A University of North Dakota team is using edge computing to transform how to forecast disease, boost health outcomes, slash costs and reduce the necessity for acute interventions in medicine. ARPA-H in August awarded this team a contract worth up to $17 million for the D3PH: Decentralized Diabetes Data Platform for Senior Health Management effort.

The UND team will specifically use edge computing technology to develop cutting-edge machine learning models that will better predict and improve diabetes foot ulcer and wound healing. These are for seniors with diabetes in a variety of long-term care facilities.

The squad has other goals than just piloting the technology for diabetes issues. Success in this program would also enable federated data sharing and model development and deployment. These could be used for other conditions and allow cost-effective and efficient preventative health interventions.

4. Using Digital Twins to Help People With Disabilities

The University of Pittsburgh wants to use advanced technologies including robotics and digital twins to help people with disabilities live fuller, more independent and productive lives.
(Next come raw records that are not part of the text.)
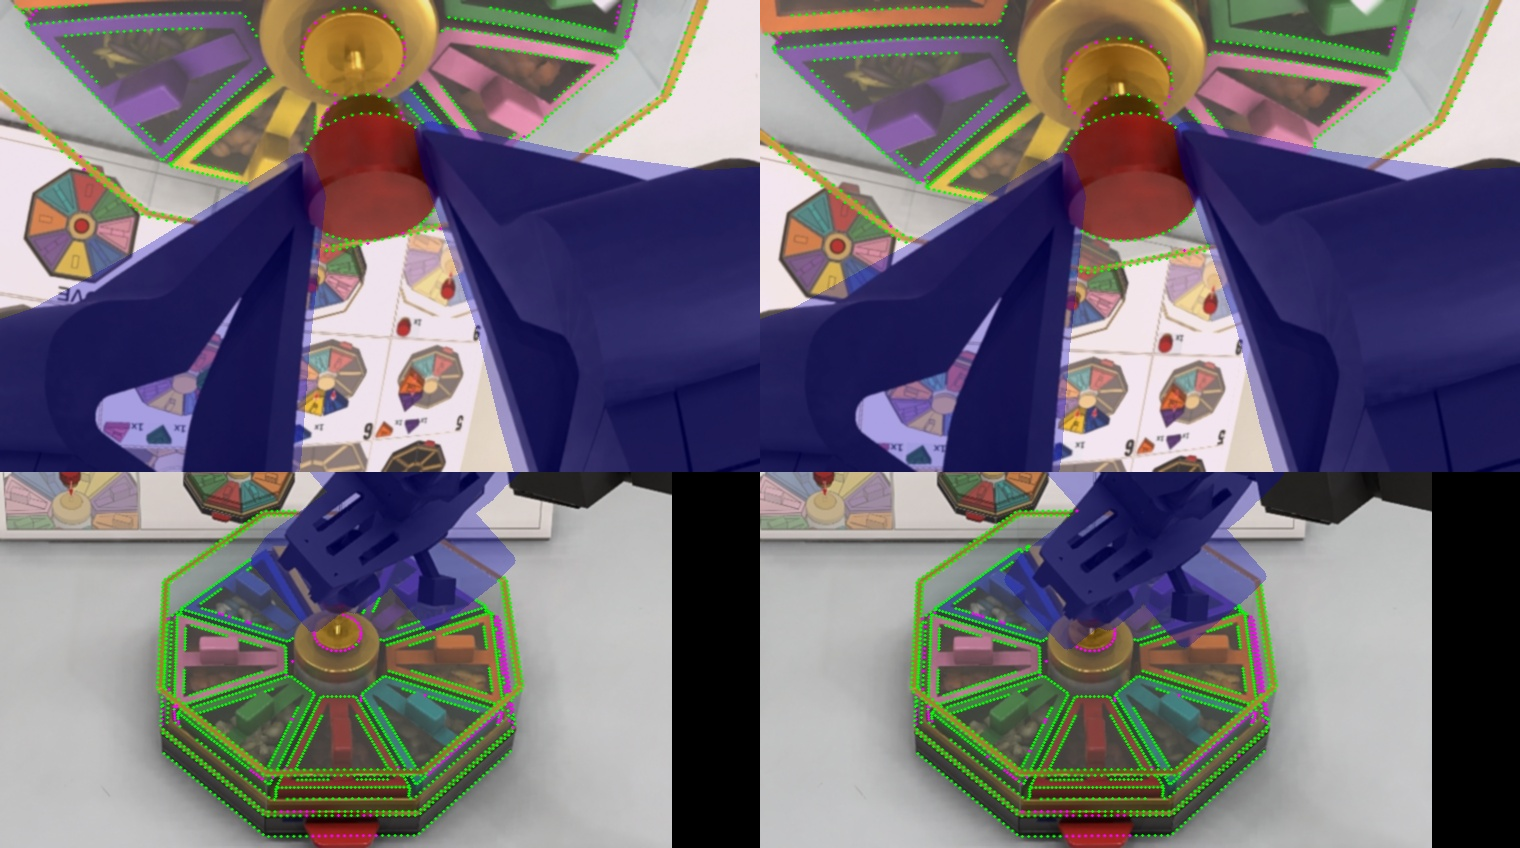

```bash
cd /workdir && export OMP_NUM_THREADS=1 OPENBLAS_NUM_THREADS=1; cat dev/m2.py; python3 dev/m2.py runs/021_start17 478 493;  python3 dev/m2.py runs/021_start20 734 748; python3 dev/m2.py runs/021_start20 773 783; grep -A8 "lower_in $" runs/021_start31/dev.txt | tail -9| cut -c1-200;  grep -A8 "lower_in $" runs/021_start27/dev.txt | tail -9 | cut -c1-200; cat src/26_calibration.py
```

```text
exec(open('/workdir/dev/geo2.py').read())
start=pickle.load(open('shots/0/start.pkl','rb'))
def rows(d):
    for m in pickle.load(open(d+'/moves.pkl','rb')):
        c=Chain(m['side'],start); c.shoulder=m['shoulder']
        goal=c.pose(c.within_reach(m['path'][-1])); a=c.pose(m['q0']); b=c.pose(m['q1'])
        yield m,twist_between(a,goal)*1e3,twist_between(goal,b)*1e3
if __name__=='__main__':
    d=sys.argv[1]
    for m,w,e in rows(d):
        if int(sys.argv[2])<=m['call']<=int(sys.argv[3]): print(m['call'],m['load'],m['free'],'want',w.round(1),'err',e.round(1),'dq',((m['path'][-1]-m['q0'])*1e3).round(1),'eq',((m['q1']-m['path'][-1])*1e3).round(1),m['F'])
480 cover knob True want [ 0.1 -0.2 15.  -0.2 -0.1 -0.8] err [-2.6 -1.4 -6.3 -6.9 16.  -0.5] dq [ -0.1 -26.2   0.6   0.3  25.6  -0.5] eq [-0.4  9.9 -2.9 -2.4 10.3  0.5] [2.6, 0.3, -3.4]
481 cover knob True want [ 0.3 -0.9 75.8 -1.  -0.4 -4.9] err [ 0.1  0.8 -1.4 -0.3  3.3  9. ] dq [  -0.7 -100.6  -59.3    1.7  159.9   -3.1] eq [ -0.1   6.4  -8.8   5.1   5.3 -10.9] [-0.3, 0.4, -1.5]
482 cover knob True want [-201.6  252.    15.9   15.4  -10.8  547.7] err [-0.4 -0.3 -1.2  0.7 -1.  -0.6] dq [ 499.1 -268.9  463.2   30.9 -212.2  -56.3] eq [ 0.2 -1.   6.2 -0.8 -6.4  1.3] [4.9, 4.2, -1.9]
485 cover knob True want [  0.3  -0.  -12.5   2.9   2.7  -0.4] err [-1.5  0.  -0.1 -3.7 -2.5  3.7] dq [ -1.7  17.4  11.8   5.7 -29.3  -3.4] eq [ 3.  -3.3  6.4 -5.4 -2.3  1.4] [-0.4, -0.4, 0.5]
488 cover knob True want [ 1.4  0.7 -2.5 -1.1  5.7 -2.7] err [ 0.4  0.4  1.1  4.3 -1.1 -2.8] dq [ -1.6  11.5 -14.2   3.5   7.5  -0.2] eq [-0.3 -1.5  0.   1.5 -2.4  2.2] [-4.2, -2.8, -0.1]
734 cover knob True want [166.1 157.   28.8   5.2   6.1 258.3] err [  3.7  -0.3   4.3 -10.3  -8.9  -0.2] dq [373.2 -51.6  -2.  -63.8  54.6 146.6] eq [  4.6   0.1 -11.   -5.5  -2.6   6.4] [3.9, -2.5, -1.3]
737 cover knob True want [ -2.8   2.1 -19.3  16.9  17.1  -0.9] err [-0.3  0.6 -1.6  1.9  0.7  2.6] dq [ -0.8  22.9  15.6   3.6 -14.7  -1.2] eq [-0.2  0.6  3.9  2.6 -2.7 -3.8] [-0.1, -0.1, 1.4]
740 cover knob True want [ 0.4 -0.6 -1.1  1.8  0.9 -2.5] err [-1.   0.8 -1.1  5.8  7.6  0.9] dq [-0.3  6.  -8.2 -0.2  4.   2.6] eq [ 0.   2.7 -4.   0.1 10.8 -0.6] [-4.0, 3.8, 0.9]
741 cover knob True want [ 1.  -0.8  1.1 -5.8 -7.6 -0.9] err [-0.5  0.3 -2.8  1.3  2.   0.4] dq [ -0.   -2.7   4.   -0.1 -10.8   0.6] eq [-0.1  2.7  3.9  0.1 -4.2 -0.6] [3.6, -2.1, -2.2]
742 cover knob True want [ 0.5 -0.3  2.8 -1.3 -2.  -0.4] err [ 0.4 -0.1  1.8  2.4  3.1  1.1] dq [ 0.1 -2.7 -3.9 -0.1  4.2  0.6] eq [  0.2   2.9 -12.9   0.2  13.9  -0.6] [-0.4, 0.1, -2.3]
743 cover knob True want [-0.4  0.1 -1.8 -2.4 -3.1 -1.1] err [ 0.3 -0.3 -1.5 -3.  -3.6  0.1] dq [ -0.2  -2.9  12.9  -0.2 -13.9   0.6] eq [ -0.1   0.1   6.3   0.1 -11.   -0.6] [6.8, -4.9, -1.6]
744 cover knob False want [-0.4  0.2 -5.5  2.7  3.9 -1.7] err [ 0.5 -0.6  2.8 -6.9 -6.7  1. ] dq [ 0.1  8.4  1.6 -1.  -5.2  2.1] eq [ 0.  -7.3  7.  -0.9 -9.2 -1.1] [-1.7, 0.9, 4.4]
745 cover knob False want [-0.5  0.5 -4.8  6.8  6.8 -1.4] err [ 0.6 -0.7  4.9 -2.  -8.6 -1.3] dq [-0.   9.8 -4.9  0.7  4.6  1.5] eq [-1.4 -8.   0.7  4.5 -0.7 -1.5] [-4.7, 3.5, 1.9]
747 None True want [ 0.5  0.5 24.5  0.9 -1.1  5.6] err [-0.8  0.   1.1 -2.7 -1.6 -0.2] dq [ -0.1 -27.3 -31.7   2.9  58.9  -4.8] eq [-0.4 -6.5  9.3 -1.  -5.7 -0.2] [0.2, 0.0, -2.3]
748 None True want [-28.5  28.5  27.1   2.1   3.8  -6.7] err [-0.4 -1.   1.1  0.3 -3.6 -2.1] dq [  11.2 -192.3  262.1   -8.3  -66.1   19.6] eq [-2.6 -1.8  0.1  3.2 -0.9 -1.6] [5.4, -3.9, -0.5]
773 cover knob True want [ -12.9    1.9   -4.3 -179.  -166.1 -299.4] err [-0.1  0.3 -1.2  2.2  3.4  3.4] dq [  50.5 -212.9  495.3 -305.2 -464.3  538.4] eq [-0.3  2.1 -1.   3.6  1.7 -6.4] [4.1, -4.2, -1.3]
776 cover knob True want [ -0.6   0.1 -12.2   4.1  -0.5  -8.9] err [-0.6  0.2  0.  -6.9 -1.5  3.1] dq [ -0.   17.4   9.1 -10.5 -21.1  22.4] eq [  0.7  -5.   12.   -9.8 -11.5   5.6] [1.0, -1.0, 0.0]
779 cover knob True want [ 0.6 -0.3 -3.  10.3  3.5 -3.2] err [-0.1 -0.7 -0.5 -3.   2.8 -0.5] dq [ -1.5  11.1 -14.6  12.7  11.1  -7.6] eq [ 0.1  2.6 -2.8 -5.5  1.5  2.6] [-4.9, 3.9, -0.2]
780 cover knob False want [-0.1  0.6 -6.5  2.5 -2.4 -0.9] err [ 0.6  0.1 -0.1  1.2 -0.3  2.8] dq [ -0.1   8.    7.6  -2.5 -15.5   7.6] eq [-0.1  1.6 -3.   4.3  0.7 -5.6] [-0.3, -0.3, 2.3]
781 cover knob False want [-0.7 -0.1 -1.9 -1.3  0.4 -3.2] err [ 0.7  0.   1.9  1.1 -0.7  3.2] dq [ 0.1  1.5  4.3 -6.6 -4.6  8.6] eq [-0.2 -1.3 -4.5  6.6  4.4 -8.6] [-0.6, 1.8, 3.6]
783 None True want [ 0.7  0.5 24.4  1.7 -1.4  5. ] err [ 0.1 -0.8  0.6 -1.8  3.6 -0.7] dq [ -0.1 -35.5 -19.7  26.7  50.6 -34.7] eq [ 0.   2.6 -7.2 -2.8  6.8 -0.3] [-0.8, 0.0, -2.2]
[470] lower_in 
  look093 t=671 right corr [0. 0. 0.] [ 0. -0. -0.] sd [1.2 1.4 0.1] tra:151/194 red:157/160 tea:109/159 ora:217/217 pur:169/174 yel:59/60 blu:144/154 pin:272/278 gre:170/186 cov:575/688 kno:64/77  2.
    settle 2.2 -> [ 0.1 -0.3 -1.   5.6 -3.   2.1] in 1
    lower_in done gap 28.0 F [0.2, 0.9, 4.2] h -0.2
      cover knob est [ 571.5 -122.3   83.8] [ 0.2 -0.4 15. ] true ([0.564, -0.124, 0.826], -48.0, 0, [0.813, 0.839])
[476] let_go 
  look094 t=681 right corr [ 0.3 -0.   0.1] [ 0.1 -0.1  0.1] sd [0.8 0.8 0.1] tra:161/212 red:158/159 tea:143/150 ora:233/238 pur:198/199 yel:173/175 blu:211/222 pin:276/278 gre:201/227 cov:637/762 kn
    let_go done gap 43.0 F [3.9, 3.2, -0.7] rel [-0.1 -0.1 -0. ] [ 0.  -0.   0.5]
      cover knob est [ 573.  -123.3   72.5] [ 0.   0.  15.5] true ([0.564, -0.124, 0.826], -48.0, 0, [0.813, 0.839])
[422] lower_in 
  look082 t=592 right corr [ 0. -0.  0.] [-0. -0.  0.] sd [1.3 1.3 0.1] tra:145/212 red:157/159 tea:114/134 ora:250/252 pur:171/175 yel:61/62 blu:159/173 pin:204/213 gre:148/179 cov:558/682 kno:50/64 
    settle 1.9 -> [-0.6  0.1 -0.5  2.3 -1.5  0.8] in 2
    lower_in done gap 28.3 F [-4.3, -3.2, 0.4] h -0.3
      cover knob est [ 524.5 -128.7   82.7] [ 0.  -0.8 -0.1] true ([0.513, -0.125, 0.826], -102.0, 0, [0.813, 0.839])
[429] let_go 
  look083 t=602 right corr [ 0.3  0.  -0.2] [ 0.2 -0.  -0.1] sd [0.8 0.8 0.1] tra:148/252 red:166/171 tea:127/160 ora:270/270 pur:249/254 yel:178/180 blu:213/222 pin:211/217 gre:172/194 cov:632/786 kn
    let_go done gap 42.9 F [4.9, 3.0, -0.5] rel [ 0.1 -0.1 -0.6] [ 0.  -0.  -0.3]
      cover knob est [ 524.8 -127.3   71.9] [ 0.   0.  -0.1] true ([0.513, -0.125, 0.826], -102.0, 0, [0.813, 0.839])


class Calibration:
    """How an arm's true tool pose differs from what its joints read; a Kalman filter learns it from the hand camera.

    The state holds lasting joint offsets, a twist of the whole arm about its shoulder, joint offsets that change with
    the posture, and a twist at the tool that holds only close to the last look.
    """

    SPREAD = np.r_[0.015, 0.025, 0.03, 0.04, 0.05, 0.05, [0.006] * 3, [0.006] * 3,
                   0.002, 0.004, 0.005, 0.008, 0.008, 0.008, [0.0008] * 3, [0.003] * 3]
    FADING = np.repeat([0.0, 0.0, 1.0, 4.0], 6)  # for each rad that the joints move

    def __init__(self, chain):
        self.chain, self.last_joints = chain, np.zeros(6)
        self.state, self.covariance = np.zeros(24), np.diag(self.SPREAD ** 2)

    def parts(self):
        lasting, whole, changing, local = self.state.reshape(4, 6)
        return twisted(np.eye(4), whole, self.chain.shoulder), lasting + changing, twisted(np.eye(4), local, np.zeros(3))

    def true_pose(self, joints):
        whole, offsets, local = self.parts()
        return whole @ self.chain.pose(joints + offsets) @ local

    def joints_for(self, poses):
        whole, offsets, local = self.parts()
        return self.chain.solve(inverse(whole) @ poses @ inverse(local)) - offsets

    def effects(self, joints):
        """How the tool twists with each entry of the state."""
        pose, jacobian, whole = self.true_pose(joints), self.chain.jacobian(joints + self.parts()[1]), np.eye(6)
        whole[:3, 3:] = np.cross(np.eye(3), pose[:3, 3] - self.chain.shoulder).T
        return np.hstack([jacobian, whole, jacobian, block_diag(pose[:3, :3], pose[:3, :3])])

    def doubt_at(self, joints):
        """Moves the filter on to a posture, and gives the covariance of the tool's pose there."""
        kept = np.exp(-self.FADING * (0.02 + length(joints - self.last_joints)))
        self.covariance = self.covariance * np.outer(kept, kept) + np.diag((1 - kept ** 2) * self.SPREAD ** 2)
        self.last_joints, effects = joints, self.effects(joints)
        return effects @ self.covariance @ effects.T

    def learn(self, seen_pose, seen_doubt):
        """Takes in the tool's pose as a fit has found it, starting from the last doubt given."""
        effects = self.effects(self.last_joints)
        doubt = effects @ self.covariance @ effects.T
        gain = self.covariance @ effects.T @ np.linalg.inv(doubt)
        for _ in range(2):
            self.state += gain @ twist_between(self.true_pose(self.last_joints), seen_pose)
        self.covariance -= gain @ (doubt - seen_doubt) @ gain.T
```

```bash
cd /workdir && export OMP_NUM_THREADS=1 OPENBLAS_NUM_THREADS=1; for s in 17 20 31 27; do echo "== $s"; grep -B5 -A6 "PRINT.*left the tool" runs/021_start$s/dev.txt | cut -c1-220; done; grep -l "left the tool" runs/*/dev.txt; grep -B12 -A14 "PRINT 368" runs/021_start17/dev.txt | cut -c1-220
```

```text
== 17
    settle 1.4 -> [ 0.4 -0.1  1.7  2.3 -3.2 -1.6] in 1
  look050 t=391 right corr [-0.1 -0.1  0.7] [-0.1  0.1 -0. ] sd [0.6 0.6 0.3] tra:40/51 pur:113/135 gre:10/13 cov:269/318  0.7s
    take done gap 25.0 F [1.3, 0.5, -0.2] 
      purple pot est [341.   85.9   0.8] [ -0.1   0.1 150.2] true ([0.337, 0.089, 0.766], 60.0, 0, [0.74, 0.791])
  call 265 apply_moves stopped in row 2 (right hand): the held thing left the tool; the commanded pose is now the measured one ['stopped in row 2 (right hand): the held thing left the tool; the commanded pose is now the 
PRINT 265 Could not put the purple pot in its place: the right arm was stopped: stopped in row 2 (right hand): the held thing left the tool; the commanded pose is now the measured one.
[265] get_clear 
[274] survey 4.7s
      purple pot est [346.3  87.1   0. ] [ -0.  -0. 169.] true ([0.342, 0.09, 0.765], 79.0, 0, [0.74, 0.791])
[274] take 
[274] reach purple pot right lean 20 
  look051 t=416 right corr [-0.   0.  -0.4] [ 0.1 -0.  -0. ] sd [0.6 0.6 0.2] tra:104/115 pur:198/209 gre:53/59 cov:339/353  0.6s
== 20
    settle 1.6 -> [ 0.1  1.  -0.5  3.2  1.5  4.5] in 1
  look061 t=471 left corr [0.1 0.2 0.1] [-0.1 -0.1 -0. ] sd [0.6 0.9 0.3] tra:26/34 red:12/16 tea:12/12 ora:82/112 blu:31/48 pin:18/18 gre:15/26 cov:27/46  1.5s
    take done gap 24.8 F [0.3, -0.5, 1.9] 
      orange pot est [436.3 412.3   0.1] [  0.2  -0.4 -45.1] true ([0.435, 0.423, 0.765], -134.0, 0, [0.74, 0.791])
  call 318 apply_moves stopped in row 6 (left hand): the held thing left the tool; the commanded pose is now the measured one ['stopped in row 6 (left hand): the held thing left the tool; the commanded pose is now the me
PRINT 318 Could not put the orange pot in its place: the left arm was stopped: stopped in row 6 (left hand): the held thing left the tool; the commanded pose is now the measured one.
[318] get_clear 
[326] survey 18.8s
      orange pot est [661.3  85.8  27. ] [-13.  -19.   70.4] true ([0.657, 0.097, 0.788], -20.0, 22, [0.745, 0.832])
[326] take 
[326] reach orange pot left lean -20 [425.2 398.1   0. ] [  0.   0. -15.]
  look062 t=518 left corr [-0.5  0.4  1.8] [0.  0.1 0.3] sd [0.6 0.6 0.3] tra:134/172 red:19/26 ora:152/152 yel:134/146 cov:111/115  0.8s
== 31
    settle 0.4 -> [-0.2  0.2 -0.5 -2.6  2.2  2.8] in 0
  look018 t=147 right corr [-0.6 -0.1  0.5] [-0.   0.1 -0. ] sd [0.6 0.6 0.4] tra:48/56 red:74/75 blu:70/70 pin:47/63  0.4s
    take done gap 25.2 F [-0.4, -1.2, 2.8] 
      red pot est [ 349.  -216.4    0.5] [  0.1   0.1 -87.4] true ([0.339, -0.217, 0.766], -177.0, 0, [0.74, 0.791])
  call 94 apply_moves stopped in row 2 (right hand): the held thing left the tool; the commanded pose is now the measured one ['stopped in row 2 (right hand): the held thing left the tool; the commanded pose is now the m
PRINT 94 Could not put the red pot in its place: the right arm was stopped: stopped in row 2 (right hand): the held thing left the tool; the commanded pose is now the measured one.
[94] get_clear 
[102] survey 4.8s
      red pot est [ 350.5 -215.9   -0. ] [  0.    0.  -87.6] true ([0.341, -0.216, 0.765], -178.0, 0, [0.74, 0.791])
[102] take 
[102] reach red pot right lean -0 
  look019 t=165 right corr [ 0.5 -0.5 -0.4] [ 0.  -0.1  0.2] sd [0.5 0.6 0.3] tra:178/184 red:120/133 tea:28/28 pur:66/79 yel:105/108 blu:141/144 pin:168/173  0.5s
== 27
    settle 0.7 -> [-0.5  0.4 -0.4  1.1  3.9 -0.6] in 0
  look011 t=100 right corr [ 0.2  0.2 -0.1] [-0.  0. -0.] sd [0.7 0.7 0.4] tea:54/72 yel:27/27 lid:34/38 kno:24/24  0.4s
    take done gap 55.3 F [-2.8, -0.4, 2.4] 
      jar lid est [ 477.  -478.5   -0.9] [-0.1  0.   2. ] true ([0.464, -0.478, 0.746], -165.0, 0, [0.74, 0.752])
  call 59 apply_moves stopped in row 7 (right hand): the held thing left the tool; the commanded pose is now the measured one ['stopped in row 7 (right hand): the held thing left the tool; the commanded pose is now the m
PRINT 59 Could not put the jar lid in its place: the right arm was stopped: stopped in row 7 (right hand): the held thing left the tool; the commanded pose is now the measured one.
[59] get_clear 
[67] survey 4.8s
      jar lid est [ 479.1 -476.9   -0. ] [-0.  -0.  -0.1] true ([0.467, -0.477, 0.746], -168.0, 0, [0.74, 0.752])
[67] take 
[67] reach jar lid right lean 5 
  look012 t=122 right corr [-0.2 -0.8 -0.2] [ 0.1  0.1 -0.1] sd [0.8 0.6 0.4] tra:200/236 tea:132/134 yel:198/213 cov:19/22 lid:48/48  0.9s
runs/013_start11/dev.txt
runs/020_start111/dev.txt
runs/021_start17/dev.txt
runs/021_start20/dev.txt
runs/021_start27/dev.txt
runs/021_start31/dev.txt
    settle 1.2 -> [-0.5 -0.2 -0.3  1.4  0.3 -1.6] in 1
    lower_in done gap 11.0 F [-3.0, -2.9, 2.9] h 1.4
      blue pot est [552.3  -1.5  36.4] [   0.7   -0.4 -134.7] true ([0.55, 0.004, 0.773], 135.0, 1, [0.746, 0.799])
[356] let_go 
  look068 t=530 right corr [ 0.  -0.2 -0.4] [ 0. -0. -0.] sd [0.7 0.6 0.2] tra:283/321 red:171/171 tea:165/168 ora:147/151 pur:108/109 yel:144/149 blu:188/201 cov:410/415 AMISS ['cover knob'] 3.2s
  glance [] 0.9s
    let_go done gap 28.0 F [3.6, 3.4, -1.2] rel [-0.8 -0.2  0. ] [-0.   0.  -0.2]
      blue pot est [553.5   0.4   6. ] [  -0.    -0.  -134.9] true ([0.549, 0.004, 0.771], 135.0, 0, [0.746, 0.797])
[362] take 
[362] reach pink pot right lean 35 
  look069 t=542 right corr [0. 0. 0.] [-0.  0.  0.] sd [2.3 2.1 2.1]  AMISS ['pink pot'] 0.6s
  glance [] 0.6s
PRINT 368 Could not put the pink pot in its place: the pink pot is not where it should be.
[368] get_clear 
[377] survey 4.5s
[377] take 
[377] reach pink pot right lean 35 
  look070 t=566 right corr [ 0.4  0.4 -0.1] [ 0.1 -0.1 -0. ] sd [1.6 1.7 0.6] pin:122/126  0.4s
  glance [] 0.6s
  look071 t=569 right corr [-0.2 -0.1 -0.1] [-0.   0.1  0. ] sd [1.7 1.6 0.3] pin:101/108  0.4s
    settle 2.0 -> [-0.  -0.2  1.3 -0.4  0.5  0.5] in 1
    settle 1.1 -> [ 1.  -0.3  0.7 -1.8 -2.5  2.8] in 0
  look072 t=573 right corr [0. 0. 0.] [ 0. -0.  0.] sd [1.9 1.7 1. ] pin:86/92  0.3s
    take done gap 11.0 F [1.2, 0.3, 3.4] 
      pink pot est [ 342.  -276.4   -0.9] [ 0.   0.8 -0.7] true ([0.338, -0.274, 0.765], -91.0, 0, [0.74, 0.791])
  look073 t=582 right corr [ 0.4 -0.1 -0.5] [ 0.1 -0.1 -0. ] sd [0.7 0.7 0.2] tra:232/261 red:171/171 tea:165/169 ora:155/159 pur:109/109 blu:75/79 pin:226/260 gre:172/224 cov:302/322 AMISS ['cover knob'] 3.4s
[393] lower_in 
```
ARPA-H in September awarded a UP team a contract worth up to $41 million for RAMMP: Robotic Assistive Mobility and Manipulation Platform Providing Independence for People with Disabilities.

The squad wants to create RAMMP via an open-source assistive technology operating system and digital twins to revolutionize AT development. RAAMP should allow Americans more independence through semi-autonomous operation and less reliance on support staff.

RAAMP’s robotics and AI progresses cutting-edge research. It will also provide a foundation for commercial applications, revolutionizing robotics-based AT.

Robotic-assisted rehabilitation has grown significantly in the past decade as it has several advantages over traditional care, including allowing patients to recover faster from musculoskeletal and neurological conditions. Robotic rehabilitation can be performed at a higher frequency and intensity and can generate better movements and forces during exercise, according to the National Institutes of Health.

5. Better Cybersecurity in Healthcare

Cybersecurity in healthcare has never been more important. Aged care and community providers, health departments, diagnostic service providers and primary practices are just some facilities that are vulnerable to identity and data theft and having systems held for ransom.

Using cybersecurity to protect sensitive health information is of critical concern to the federal government. A contract recently awarded to the University of Texas-MD Anderson Cancer Center extends a project previously funded by the Department of Energy into the healthcare realm.

ARPA-H’s award, worth as much as $3.4 million, is for the Cyber Health Intelligence: Sensing and Self-Healing Cyber Vulnerabilities in Healthcare Ecosystems program. It should drastically bolster cyber defenses when applied to the full ecosystem of connected devices in healthcare and combined with new orchestration and machine learning capabilities.

MD Anderson plans to achieve this ambitious goal by using a demonstrated approach, taking machine learning technologies to enumerate and define cybersecurity vulnerabilities and affiliated weaknesses. It will also use a strategy of prioritizing weakness mitigation through interactive prompting methods.

Is ARPA-H Shutting Down?

The federal government has largely closed due to Congress’ inability to pass appropriations legislation. ARPA-H is one agency that is not closing during the shutdown as it was provided three-year appropriations in fiscal years 2024 and 2025. The balances from these carry over and are enough to support ARPA-H operational during the shutdown, according to the Department of Health and Human Services.